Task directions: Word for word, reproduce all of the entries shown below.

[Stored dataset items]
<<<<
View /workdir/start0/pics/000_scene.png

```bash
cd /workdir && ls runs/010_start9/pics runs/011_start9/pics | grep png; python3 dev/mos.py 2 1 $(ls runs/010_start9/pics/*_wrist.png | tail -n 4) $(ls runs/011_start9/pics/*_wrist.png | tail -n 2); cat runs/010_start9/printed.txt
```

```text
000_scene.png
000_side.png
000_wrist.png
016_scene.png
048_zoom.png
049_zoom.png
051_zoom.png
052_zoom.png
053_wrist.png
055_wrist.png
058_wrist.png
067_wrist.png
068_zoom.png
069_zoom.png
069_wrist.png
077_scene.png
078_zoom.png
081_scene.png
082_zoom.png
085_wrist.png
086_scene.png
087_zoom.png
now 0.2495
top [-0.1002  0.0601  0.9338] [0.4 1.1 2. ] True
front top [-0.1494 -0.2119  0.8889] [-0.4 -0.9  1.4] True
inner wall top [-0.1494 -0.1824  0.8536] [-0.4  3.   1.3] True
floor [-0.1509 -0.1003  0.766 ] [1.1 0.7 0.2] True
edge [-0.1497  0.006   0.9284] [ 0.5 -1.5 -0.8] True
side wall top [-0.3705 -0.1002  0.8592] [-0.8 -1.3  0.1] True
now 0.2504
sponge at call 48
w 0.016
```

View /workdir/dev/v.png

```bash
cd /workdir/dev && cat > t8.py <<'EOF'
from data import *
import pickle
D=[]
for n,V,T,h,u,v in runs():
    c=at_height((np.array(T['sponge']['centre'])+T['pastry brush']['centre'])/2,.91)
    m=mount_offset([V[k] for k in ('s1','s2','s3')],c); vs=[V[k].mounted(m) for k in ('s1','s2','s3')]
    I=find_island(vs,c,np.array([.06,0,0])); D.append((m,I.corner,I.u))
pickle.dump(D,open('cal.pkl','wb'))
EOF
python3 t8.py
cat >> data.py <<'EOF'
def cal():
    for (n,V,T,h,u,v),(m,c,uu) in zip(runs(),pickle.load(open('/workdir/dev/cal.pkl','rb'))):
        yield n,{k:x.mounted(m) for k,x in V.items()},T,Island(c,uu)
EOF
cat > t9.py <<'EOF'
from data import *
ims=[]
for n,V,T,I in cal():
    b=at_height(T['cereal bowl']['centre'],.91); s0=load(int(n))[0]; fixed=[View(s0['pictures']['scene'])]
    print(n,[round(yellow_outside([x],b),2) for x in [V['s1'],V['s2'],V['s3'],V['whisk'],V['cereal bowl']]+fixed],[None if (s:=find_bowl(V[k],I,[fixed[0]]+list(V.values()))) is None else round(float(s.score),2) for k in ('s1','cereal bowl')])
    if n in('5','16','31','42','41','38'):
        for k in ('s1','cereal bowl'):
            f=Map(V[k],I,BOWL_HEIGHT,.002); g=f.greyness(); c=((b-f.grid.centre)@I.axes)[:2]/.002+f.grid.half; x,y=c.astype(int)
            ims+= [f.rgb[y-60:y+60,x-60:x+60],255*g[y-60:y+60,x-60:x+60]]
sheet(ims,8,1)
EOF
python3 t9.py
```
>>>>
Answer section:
View /workdir/start0/pics/000_scene.png

```bash
cd /workdir && ls runs/010_start9/pics runs/011_start9/pics | grep png; python3 dev/mos.py 2 1 $(ls runs/010_start9/pics/*_wrist.png | tail -n 4) $(ls runs/011_start9/pics/*_wrist.png | tail -n 2); cat runs/010_start9/printed.txt
```

```text
000_scene.png
000_side.png
000_wrist.png
016_scene.png
048_zoom.png
049_zoom.png
051_zoom.png
052_zoom.png
053_wrist.png
055_wrist.png
058_wrist.png
067_wrist.png
068_zoom.png
069_zoom.png
069_wrist.png
077_scene.png
078_zoom.png
081_scene.png
082_zoom.png
085_wrist.png
086_scene.png
087_zoom.png
now 0.2495
top [-0.1002  0.0601  0.9338] [0.4 1.1 2. ] True
front top [-0.1494 -0.2119  0.8889] [-0.4 -0.9  1.4] True
inner wall top [-0.1494 -0.1824  0.8536] [-0.4  3.   1.3] True
floor [-0.1509 -0.1003  0.766 ] [1.1 0.7 0.2] True
edge [-0.1497  0.006   0.9284] [ 0.5 -1.5 -0.8] True
side wall top [-0.3705 -0.1002  0.8592] [-0.8 -1.3  0.1] True
now 0.2504
sponge at call 48
w 0.016
```

View /workdir/dev/v.png

```bash
cd /workdir/dev && cat > t8.py <<'EOF'
from data import *
import pickle
D=[]
for n,V,T,h,u,v in runs():
    c=at_height((np.array(T['sponge']['centre'])+T['pastry brush']['centre'])/2,.91)
    m=mount_offset([V[k] for k in ('s1','s2','s3')],c); vs=[V[k].mounted(m) for k in ('s1','s2','s3')]
    I=find_island(vs,c,np.array([.06,0,0])); D.append((m,I.corner,I.u))
pickle.dump(D,open('cal.pkl','wb'))
EOF
python3 t8.py
cat >> data.py <<'EOF'
def cal():
    for (n,V,T,h,u,v),(m,c,uu) in zip(runs(),pickle.load(open('/workdir/dev/cal.pkl','rb'))):
        yield n,{k:x.mounted(m) for k,x in V.items()},T,Island(c,uu)
EOF
cat > t9.py <<'EOF'
from data import *
ims=[]
for n,V,T,I in cal():
    b=at_height(T['cereal bowl']['centre'],.91); s0=load(int(n))[0]; fixed=[View(s0['pictures']['scene'])]
    print(n,[round(yellow_outside([x],b),2) for x in [V['s1'],V['s2'],V['s3'],V['whisk'],V['cereal bowl']]+fixed],[None if (s:=find_bowl(V[k],I,[fixed[0]]+list(V.values()))) is None else round(float(s.score),2) for k in ('s1','cereal bowl')])
    if n in('5','16','31','42','41','38'):
        for k in ('s1','cereal bowl'):
            f=Map(V[k],I,BOWL_HEIGHT,.002); g=f.greyness(); c=((b-f.grid.centre)@I.axes)[:2]/.002+f.grid.half; x,y=c.astype(int)
            ims+= [f.rgb[y-60:y+60,x-60:x+60],255*g[y-60:y+60,x-60:x+60]]
sheet(ims,8,1)
EOF
python3 t9.py
```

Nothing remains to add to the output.